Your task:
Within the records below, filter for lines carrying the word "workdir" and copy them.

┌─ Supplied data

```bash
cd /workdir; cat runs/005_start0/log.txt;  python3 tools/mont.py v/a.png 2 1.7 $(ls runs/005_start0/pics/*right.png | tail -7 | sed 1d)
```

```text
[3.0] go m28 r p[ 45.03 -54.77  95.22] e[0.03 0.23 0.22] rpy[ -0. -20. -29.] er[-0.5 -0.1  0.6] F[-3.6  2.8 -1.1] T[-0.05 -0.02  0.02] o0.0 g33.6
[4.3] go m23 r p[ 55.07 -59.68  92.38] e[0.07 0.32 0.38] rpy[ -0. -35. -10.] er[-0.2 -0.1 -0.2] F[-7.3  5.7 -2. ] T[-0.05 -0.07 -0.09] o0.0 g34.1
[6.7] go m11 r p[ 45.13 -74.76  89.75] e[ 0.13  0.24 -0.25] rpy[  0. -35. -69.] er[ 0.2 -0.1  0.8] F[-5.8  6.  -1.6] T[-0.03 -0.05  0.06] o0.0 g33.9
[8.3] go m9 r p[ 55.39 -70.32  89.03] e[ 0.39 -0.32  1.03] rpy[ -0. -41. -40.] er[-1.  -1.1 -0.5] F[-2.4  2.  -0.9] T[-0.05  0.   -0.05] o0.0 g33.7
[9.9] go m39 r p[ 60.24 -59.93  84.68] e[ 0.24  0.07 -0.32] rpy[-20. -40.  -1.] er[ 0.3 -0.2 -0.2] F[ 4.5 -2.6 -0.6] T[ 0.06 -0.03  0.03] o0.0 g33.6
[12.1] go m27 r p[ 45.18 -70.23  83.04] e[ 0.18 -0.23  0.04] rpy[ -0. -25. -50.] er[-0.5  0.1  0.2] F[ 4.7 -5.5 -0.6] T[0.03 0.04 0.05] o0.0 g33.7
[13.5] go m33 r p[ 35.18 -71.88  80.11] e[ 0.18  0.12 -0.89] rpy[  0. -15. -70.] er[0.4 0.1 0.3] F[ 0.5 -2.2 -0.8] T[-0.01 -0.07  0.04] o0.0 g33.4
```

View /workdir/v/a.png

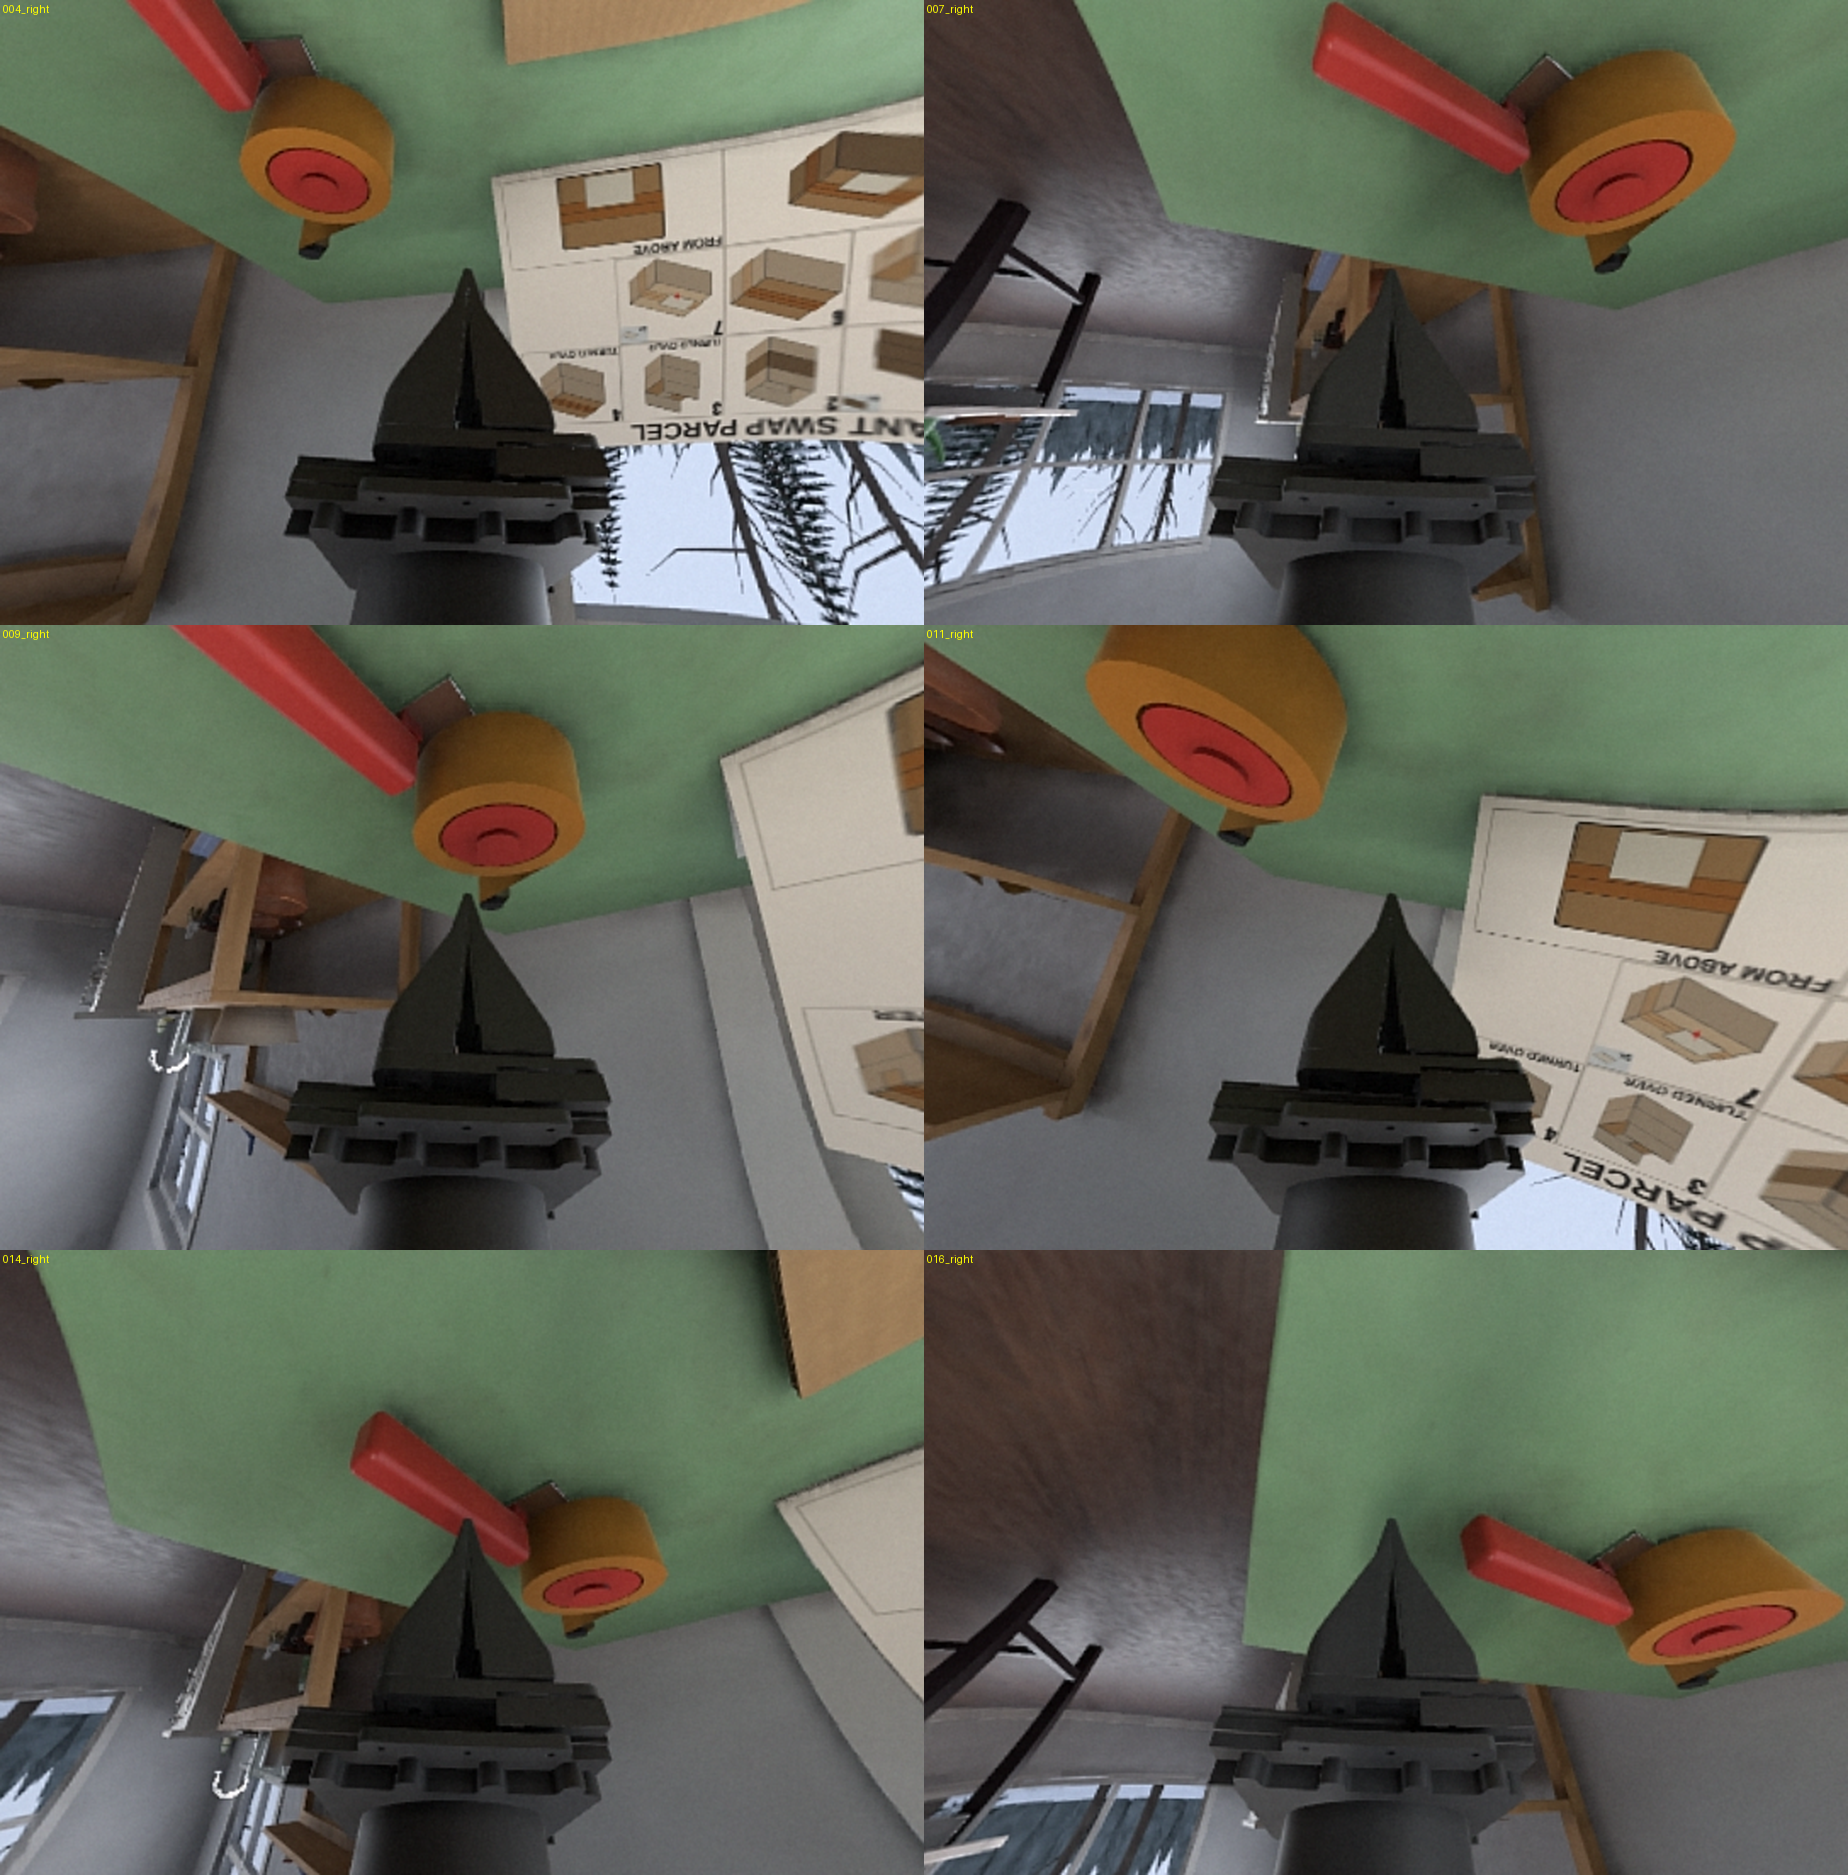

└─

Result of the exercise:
cd /workdir; cat runs/005_start0/log.txt;  python3 tools/mont.py v/a.png 2 1.7 $(ls runs/005_start0/pics/*right.png | tail -7 | sed 1d)
View /workdir/v/a.png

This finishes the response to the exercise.